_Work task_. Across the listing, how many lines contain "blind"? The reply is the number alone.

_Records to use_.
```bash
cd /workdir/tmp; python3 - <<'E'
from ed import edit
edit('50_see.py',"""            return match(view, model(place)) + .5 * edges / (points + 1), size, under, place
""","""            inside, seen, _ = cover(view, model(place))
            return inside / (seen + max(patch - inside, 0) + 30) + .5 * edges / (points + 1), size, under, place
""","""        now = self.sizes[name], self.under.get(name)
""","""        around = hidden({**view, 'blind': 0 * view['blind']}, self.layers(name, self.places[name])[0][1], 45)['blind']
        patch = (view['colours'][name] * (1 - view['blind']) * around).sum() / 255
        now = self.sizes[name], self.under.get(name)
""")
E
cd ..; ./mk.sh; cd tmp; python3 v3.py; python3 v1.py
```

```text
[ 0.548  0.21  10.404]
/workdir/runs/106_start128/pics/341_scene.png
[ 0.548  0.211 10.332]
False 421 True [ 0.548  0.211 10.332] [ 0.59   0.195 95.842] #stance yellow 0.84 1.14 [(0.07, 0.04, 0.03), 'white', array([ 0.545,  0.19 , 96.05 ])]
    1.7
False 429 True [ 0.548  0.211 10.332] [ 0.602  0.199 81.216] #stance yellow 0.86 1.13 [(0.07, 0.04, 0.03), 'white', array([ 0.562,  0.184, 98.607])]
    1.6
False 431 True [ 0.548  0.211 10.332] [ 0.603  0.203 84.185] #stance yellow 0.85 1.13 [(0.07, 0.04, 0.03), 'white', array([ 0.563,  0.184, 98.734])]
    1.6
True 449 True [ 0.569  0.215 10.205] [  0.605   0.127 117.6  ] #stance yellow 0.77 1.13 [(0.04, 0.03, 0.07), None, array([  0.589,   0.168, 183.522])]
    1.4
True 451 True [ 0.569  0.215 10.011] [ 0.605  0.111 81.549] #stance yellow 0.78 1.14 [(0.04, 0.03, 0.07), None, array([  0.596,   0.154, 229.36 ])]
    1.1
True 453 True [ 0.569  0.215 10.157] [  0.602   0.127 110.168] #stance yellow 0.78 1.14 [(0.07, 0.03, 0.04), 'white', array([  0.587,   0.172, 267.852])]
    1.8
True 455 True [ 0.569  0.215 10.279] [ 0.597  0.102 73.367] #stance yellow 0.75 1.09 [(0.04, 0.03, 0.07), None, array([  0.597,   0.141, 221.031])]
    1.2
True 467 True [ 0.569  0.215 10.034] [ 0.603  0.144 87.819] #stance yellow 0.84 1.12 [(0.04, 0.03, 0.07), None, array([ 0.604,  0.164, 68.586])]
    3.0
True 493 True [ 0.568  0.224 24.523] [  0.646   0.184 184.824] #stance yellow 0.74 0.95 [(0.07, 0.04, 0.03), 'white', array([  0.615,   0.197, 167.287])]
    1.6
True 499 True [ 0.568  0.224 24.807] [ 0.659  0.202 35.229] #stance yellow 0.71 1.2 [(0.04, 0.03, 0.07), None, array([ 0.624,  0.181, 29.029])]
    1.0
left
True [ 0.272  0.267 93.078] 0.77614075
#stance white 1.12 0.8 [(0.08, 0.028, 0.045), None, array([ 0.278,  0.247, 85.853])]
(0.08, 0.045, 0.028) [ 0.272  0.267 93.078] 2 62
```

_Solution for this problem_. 2